So under the Individuals with Disabilities Education Act, Jacob's parents sought legal relief to get Jacob the educational supports he need. The wrinkle here is that when they ran out of money for lawyers, Sandee and Jeff Winkelman represented their son themselves -- even though they are not lawyers.
The question before the Supreme Court on February 27 is whether, and under what circumstances, non-lawyer parents of children with disabilities can represent their child in court. (See the Supreme Court website page for the case here. Links to the briefs filed by the Winkelmans and the Parma, Ohio School District are available here, via the American Bar Association website.)
Among those filing briefs siding with the Winkelmans is the Bush administration, which argues that Congress intended to give parents the right to represent their child in federal court if needed, according to The Cleveland Plain Dealer. The newspaper's website has a good writeup of the case which you can see here.

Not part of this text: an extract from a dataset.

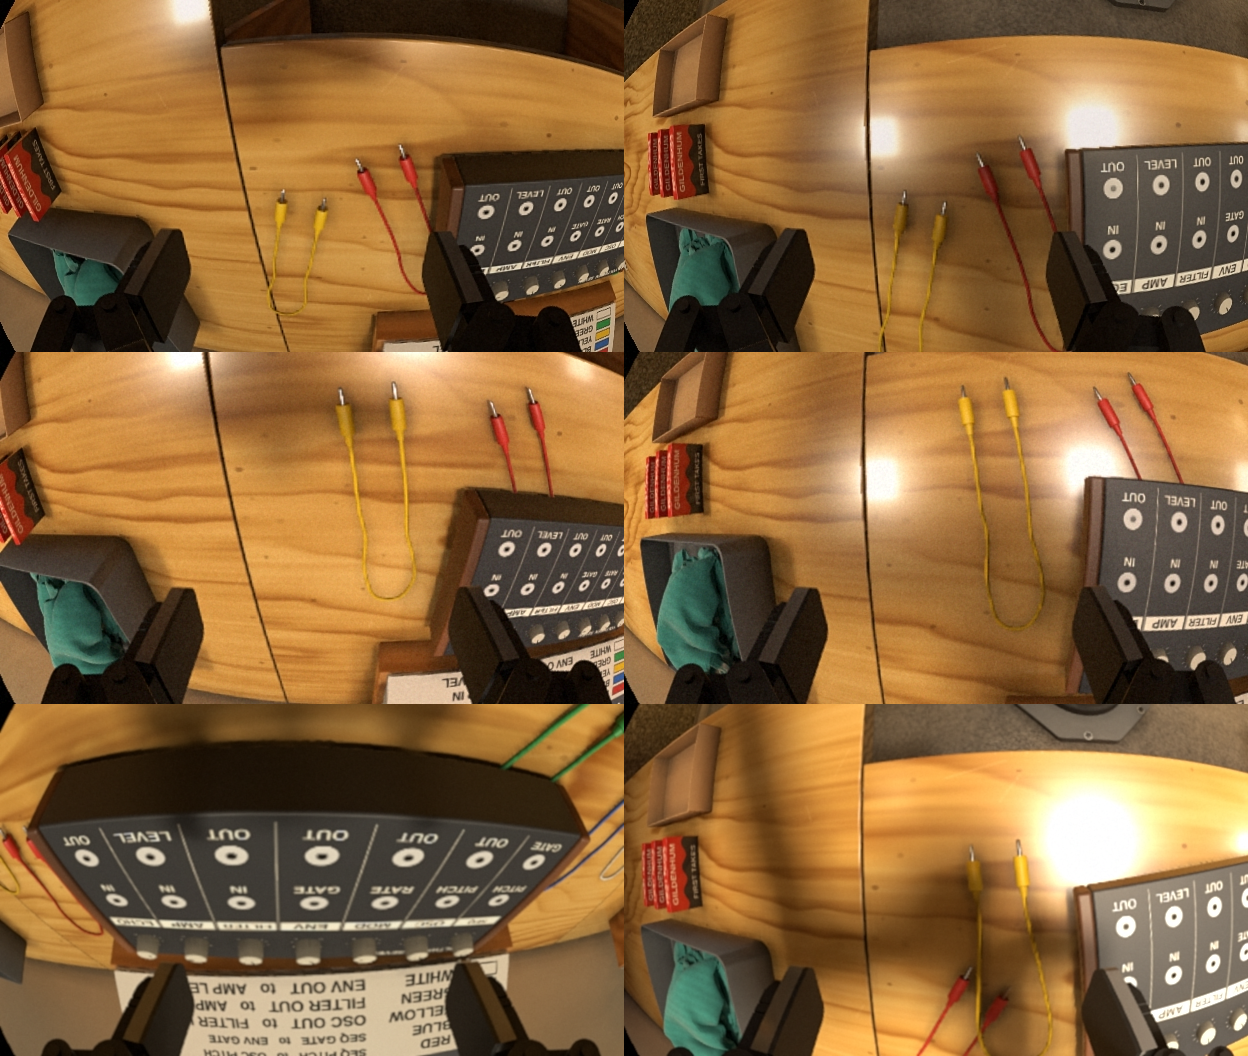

The school district argues that it's expensive for cash-strapped school districts to have to defend lawsuits against amateur litigators. It's also possible for amateur litigators to cause harm to their child's legal rights, the district says.
Of course it's also expensive to hire a lawyer, or pay for the Monarch School's $60,000 tuition bill, as the Winkelmans argue. This passage from a good article about the case on Law.com gives good context for watching the case:
The issue of nonlawyer representation has been hard-fought around the country by desperate parents who say there are not enough lawyers able or willing to take on their costly and complex disputes with local school districts. Circuit courts have split over the issue, setting the stage for high court review.
Meanwhile, a skilled corps of parent-advocates has sprung up to fill the void left by lawyers. As a reward for the parents' zeal, however, some local bar associations have gone after them, claiming they are engaging in the unauthorized practice of law. After negative publicity last year, the Cleveland Bar Association withdrew a complaint against a parent who aided the Winkelmans -- at least until the Supreme Court rules in their case.
Substantively, Parma and other public school organizations are telling the Court that under common law and the IDEA, nonlawyers simply may not represent others in court. Parents untrained in the law, they say, can sometimes harm their children's cases by faulty advocacy. It costs more money to defend against nonlawyer litigators, they add, which stretches the resources of money-starved school districts. "The states never signed up for such a bargain," says Parma's lawyer, Christina Peer of Squire, Sanders & Dempsey, in a brief to the Court. She adds, "Attorneys inject a measure of objectivity often lacking in an area punctuated by emotion."